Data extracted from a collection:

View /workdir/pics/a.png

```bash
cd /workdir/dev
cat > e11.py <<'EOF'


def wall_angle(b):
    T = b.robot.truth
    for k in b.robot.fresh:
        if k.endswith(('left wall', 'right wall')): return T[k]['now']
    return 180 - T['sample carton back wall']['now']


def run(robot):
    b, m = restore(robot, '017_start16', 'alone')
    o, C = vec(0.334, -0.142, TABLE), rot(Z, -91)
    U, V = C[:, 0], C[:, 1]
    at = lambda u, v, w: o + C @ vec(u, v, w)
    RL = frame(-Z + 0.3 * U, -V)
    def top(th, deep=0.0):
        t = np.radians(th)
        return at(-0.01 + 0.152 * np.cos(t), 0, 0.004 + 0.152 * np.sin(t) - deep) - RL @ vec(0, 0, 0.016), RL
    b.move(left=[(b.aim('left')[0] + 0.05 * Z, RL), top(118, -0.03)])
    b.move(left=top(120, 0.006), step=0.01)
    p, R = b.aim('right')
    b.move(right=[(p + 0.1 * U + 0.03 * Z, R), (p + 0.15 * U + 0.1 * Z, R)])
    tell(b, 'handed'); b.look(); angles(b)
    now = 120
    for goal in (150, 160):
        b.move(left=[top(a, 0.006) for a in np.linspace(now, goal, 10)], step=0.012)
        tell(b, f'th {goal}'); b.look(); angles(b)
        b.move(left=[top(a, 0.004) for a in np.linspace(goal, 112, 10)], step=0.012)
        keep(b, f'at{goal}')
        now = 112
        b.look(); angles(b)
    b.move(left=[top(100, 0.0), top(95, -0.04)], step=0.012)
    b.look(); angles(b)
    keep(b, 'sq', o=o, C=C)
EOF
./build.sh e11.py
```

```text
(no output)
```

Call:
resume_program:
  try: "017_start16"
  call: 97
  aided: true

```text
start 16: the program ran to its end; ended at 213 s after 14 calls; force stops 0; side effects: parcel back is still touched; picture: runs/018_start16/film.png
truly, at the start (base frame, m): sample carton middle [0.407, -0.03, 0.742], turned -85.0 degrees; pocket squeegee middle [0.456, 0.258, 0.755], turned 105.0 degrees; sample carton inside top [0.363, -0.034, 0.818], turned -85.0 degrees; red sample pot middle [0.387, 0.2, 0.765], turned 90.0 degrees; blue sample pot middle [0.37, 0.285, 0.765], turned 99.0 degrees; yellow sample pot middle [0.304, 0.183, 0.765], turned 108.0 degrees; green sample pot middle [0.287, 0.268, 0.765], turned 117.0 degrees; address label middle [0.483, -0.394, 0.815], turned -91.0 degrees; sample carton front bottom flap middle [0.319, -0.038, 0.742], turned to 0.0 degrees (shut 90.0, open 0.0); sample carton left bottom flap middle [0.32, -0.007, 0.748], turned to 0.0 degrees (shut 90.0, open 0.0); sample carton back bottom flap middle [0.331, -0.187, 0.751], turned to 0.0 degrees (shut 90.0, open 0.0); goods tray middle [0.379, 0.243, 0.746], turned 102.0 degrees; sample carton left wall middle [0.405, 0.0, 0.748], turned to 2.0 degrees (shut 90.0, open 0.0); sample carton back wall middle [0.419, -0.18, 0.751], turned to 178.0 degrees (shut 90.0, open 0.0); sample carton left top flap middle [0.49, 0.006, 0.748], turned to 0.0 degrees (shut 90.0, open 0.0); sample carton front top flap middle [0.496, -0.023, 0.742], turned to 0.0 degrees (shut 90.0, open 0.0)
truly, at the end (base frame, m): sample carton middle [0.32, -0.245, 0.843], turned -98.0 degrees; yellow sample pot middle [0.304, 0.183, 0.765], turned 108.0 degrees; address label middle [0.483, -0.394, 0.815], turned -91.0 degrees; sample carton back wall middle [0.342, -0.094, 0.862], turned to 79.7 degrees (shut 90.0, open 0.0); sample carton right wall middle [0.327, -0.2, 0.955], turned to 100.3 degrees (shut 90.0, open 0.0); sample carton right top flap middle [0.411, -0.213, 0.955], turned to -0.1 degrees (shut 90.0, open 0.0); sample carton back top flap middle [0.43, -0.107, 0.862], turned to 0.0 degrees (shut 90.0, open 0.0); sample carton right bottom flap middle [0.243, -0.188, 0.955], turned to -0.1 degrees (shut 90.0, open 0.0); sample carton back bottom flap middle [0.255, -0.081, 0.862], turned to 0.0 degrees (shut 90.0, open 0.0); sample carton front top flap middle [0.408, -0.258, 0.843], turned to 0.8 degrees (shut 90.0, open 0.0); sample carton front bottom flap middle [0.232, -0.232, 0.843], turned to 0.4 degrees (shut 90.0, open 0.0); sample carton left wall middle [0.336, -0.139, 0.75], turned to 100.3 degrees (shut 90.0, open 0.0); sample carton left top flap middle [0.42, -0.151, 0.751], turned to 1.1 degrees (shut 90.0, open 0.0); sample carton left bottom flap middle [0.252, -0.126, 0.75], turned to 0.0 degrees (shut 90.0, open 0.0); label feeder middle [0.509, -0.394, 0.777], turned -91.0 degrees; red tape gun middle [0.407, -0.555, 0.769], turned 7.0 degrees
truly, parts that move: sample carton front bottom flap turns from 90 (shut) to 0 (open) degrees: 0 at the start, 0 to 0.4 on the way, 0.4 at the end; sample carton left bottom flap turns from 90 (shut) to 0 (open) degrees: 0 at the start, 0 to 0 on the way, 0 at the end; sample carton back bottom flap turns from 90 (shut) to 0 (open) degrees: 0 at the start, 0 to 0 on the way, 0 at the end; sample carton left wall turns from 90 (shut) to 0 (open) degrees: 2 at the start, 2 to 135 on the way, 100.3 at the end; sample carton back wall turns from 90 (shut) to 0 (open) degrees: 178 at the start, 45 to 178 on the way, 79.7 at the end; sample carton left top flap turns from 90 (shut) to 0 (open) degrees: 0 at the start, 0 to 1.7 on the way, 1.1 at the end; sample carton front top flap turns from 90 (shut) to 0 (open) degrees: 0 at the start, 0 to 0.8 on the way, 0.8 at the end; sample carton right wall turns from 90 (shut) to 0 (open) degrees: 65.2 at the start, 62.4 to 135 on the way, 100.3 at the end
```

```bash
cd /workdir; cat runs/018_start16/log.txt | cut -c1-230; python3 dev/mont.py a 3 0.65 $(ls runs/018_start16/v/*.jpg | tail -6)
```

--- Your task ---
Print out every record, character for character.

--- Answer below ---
View /workdir/pics/a.png

```bash
cd /workdir/dev
cat > e11.py <<'EOF'


def wall_angle(b):
    T = b.robot.truth
    for k in b.robot.fresh:
        if k.endswith(('left wall', 'right wall')): return T[k]['now']
    return 180 - T['sample carton back wall']['now']


def run(robot):
    b, m = restore(robot, '017_start16', 'alone')
    o, C = vec(0.334, -0.142, TABLE), rot(Z, -91)
    U, V = C[:, 0], C[:, 1]
    at = lambda u, v, w: o + C @ vec(u, v, w)
    RL = frame(-Z + 0.3 * U, -V)
    def top(th, deep=0.0):
        t = np.radians(th)
        return at(-0.01 + 0.152 * np.cos(t), 0, 0.004 + 0.152 * np.sin(t) - deep) - RL @ vec(0, 0, 0.016), RL
    b.move(left=[(b.aim('left')[0] + 0.05 * Z, RL), top(118, -0.03)])
    b.move(left=top(120, 0.006), step=0.01)
    p, R = b.aim('right')
    b.move(right=[(p + 0.1 * U + 0.03 * Z, R), (p + 0.15 * U + 0.1 * Z, R)])
    tell(b, 'handed'); b.look(); angles(b)
    now = 120
    for goal in (150, 160):
        b.move(left=[top(a, 0.006) for a in np.linspace(now, goal, 10)], step=0.012)
        tell(b, f'th {goal}'); b.look(); angles(b)
        b.move(left=[top(a, 0.004) for a in np.linspace(goal, 112, 10)], step=0.012)
        keep(b, f'at{goal}')
        now = 112
        b.look(); angles(b)
    b.move(left=[top(100, 0.0), top(95, -0.04)], step=0.012)
    b.look(); angles(b)
    keep(b, 'sq', o=o, C=C)
EOF
./build.sh e11.py
```

```text
(no output)
```

Call:
resume_program:
  try: "017_start16"
  call: 97
  aided: true

```text
start 16: the program ran to its end; ended at 213 s after 14 calls; force stops 0; side effects: parcel back is still touched; picture: runs/018_start16/film.png
truly, at the start (base frame, m): sample carton middle [0.407, -0.03, 0.742], turned -85.0 degrees; pocket squeegee middle [0.456, 0.258, 0.755], turned 105.0 degrees; sample carton inside top [0.363, -0.034, 0.818], turned -85.0 degrees; red sample pot middle [0.387, 0.2, 0.765], turned 90.0 degrees; blue sample pot middle [0.37, 0.285, 0.765], turned 99.0 degrees; yellow sample pot middle [0.304, 0.183, 0.765], turned 108.0 degrees; green sample pot middle [0.287, 0.268, 0.765], turned 117.0 degrees; address label middle [0.483, -0.394, 0.815], turned -91.0 degrees; sample carton front bottom flap middle [0.319, -0.038, 0.742], turned to 0.0 degrees (shut 90.0, open 0.0); sample carton left bottom flap middle [0.32, -0.007, 0.748], turned to 0.0 degrees (shut 90.0, open 0.0); sample carton back bottom flap middle [0.331, -0.187, 0.751], turned to 0.0 degrees (shut 90.0, open 0.0); goods tray middle [0.379, 0.243, 0.746], turned 102.0 degrees; sample carton left wall middle [0.405, 0.0, 0.748], turned to 2.0 degrees (shut 90.0, open 0.0); sample carton back wall middle [0.419, -0.18, 0.751], turned to 178.0 degrees (shut 90.0, open 0.0); sample carton left top flap middle [0.49, 0.006, 0.748], turned to 0.0 degrees (shut 90.0, open 0.0); sample carton front top flap middle [0.496, -0.023, 0.742], turned to 0.0 degrees (shut 90.0, open 0.0)
truly, at the end (base frame, m): sample carton middle [0.32, -0.245, 0.843], turned -98.0 degrees; yellow sample pot middle [0.304, 0.183, 0.765], turned 108.0 degrees; address label middle [0.483, -0.394, 0.815], turned -91.0 degrees; sample carton back wall middle [0.342, -0.094, 0.862], turned to 79.7 degrees (shut 90.0, open 0.0); sample carton right wall middle [0.327, -0.2, 0.955], turned to 100.3 degrees (shut 90.0, open 0.0); sample carton right top flap middle [0.411, -0.213, 0.955], turned to -0.1 degrees (shut 90.0, open 0.0); sample carton back top flap middle [0.43, -0.107, 0.862], turned to 0.0 degrees (shut 90.0, open 0.0); sample carton right bottom flap middle [0.243, -0.188, 0.955], turned to -0.1 degrees (shut 90.0, open 0.0); sample carton back bottom flap middle [0.255, -0.081, 0.862], turned to 0.0 degrees (shut 90.0, open 0.0); sample carton front top flap middle [0.408, -0.258, 0.843], turned to 0.8 degrees (shut 90.0, open 0.0); sample carton front bottom flap middle [0.232, -0.232, 0.843], turned to 0.4 degrees (shut 90.0, open 0.0); sample carton left wall middle [0.336, -0.139, 0.75], turned to 100.3 degrees (shut 90.0, open 0.0); sample carton left top flap middle [0.42, -0.151, 0.751], turned to 1.1 degrees (shut 90.0, open 0.0); sample carton left bottom flap middle [0.252, -0.126, 0.75], turned to 0.0 degrees (shut 90.0, open 0.0); label feeder middle [0.509, -0.394, 0.777], turned -91.0 degrees; red tape gun middle [0.407, -0.555, 0.769], turned 7.0 degrees
truly, parts that move: sample carton front bottom flap turns from 90 (shut) to 0 (open) degrees: 0 at the start, 0 to 0.4 on the way, 0.4 at the end; sample carton left bottom flap turns from 90 (shut) to 0 (open) degrees: 0 at the start, 0 to 0 on the way, 0 at the end; sample carton back bottom flap turns from 90 (shut) to 0 (open) degrees: 0 at the start, 0 to 0 on the way, 0 at the end; sample carton left wall turns from 90 (shut) to 0 (open) degrees: 2 at the start, 2 to 135 on the way, 100.3 at the end; sample carton back wall turns from 90 (shut) to 0 (open) degrees: 178 at the start, 45 to 178 on the way, 79.7 at the end; sample carton left top flap turns from 90 (shut) to 0 (open) degrees: 0 at the start, 0 to 1.7 on the way, 1.1 at the end; sample carton front top flap turns from 90 (shut) to 0 (open) degrees: 0 at the start, 0 to 0.8 on the way, 0.8 at the end; sample carton right wall turns from 90 (shut) to 0 (open) degrees: 65.2 at the start, 62.4 to 135 on the way, 100.3 at the end
```

```bash
cd /workdir; cat runs/018_start16/log.txt | cut -c1-230; python3 dev/mont.py a 3 0.65 $(ls runs/018_start16/v/*.jpg | tail -6)
```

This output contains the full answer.